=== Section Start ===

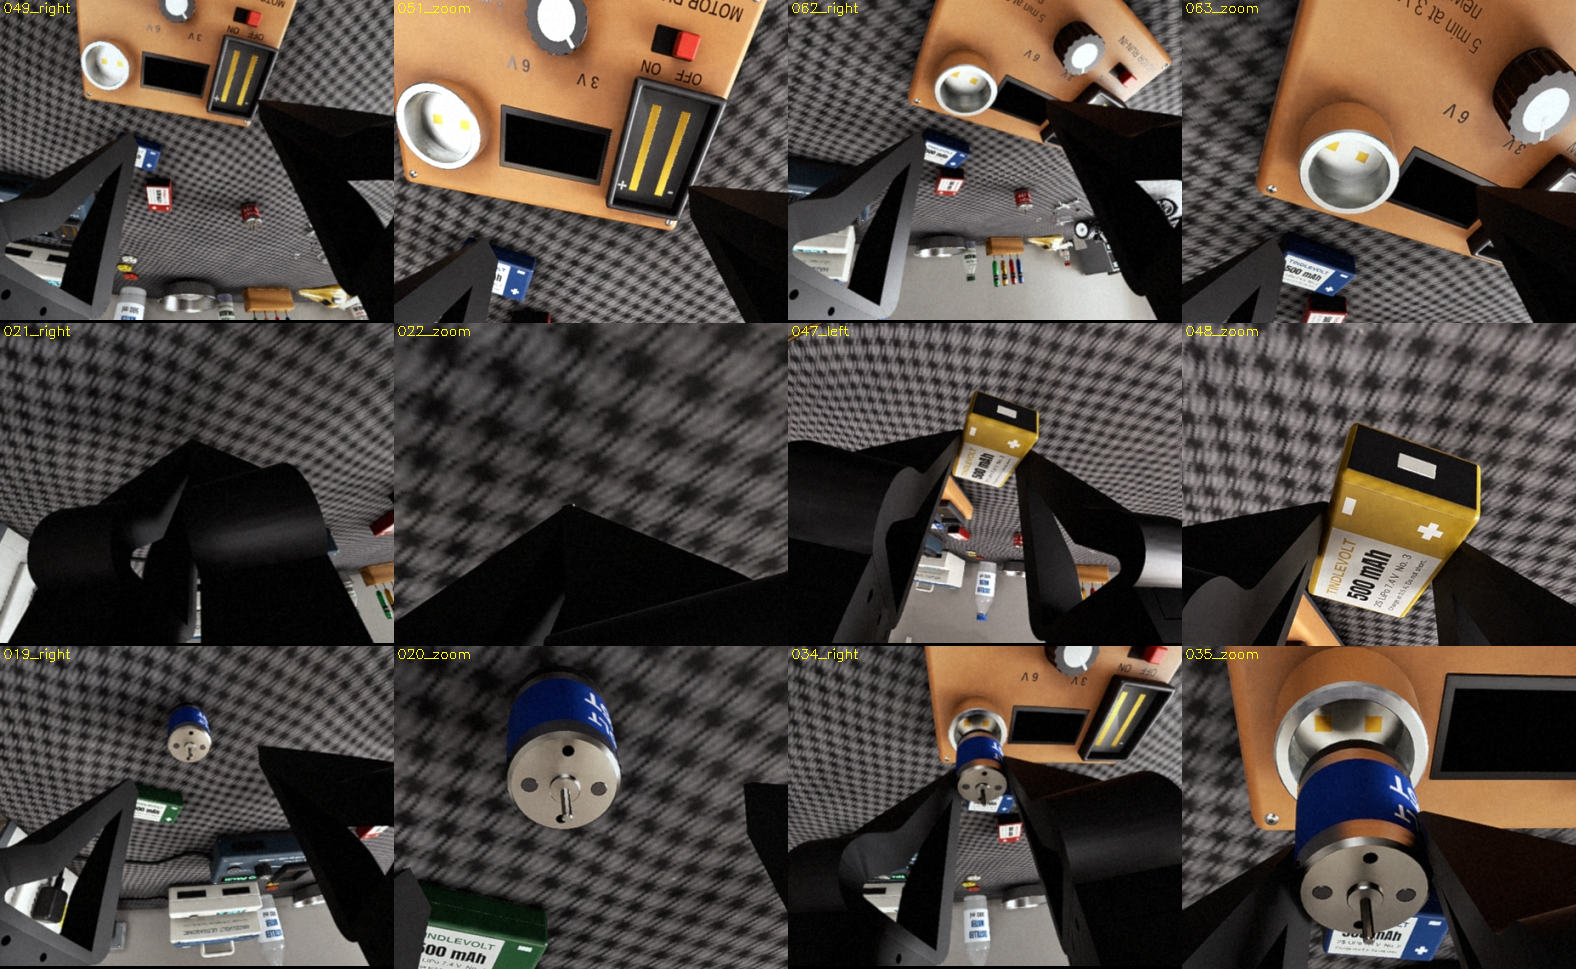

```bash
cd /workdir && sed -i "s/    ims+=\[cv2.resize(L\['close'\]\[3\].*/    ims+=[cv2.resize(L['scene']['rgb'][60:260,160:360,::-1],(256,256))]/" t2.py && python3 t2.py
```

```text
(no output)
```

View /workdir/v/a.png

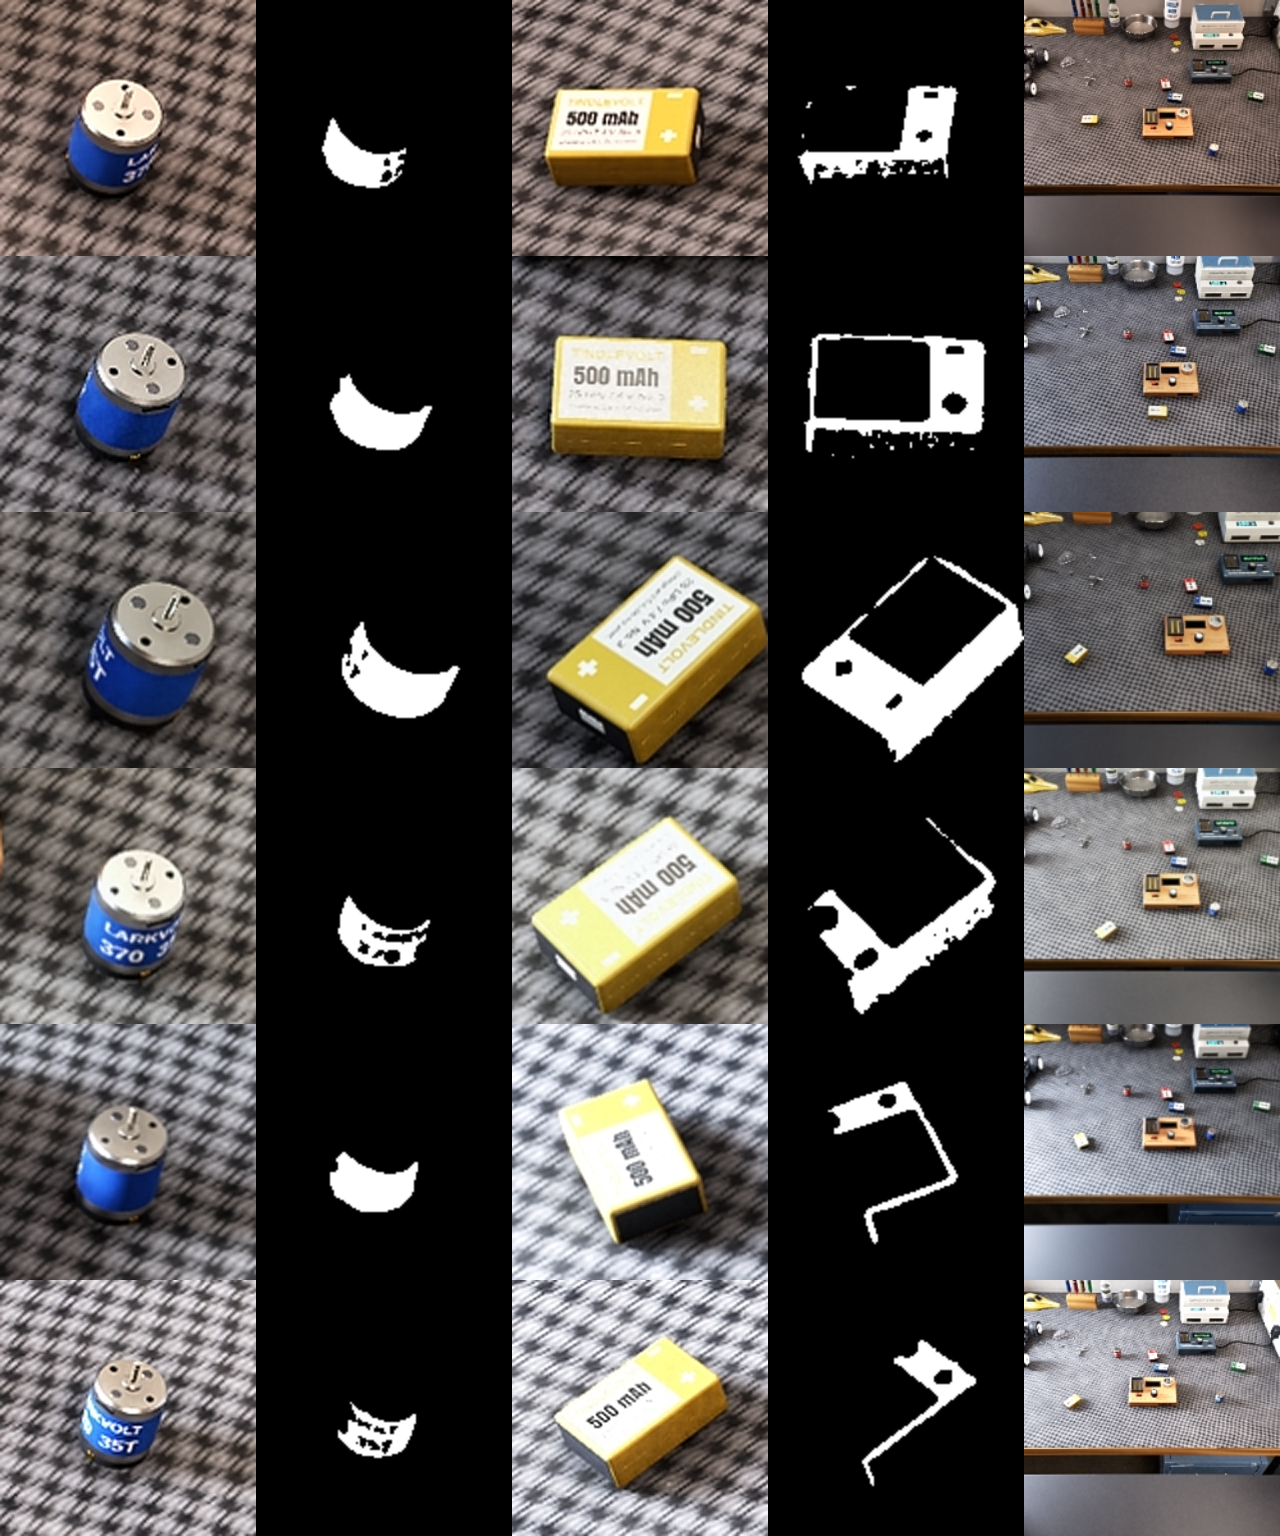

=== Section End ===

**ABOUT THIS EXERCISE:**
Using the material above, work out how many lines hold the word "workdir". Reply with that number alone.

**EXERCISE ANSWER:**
2